I think the notion that there must be a set number of good, bad, and average of each move is misguided. As someone said, every recovery except one is bad in smash 64, for example. I'd define a move as bad if it leaves a hole in a character's gameplan that can be exploited in some way, e.g. terribly slow jabs allow characters to repeatedly be boxed down/ rushed to death.
I'm not mad, I just dont know why people arent able to understand this, I can give countless examples.
If I told you that I played a sport that I invented, and I got 30 points in the match. Is that good, average or bad?
It is literally impossible to say how the score rates until a second player comes in. lets say this player scores 60 points. Is that good, bad or average? Again, you can't know the answer until you get more and more samples, youd need like, 10 to make an accurate call. All other 8 teams could score an average 100 and then you'd be very wrong for thinking that 60 was a good score.
It is fundamentally impossible to say that Cloud's throws are 'good' unless you compare it to the average of all throws. Since Clouds arguably has better throws than
that puts him in the bottom 17% of the cast.

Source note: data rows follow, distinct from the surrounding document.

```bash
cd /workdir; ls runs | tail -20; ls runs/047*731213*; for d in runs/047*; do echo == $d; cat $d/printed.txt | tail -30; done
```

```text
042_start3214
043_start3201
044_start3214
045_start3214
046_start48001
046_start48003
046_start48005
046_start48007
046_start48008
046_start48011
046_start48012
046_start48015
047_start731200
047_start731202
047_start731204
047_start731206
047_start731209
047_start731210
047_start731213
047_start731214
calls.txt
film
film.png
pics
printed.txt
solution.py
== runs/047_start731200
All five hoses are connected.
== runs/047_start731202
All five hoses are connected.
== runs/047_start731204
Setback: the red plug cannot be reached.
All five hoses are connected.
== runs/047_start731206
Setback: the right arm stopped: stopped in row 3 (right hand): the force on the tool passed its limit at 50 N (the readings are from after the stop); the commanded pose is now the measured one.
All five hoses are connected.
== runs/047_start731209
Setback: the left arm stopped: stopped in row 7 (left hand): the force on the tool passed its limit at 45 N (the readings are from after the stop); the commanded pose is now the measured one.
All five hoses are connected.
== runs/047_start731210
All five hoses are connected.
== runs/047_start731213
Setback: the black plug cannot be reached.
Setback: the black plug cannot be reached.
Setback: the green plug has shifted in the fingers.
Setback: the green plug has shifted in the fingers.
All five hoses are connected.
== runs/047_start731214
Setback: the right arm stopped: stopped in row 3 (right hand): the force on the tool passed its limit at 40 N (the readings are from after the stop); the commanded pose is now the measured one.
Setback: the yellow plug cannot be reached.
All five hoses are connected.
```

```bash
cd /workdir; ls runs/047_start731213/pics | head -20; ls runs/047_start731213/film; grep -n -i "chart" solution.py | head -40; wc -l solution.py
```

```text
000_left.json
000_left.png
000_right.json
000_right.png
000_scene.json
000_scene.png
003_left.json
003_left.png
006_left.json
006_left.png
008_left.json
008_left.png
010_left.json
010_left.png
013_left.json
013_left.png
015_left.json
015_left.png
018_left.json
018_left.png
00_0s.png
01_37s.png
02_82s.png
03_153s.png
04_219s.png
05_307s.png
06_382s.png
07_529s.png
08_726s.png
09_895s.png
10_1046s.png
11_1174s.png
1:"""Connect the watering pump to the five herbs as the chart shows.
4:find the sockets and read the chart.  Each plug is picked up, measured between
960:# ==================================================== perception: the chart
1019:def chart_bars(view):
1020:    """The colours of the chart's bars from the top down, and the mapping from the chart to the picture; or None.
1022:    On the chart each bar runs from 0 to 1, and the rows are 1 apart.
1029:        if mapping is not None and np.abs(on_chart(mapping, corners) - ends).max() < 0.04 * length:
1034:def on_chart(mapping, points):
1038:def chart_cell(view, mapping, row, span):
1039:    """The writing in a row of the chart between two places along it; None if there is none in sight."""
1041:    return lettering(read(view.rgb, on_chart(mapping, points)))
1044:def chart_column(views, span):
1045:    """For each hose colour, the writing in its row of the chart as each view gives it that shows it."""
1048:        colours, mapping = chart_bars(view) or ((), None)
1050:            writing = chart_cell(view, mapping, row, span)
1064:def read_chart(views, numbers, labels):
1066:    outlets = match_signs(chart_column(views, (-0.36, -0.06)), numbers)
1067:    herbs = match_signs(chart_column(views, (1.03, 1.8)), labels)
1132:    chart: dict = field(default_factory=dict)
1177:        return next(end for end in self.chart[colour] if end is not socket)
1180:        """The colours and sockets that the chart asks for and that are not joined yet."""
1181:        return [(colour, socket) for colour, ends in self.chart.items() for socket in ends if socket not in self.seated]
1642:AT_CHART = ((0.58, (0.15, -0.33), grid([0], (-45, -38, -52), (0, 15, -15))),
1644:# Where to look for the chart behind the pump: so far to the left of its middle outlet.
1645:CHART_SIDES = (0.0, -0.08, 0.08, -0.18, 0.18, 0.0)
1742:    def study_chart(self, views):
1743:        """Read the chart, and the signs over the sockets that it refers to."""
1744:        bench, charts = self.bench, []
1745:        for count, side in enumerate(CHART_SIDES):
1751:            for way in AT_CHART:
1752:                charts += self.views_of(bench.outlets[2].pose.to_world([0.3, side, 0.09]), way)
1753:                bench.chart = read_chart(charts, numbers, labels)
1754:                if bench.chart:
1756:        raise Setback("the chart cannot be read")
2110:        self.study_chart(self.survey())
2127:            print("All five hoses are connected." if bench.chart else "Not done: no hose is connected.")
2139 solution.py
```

There is not a finite number of good/average/bad moves in the game, it is perfectly possible for there to be a very uneven split across it. But saying that cloud has good throws is putting him above the majority of the casts throws.
The exact same logic allows me to say that Marths bthrow is a good throw because it does damage, it has a purpose as a positional throw and allows you to chase them in the air. Remeber, if everything is 'good', then nothing is good.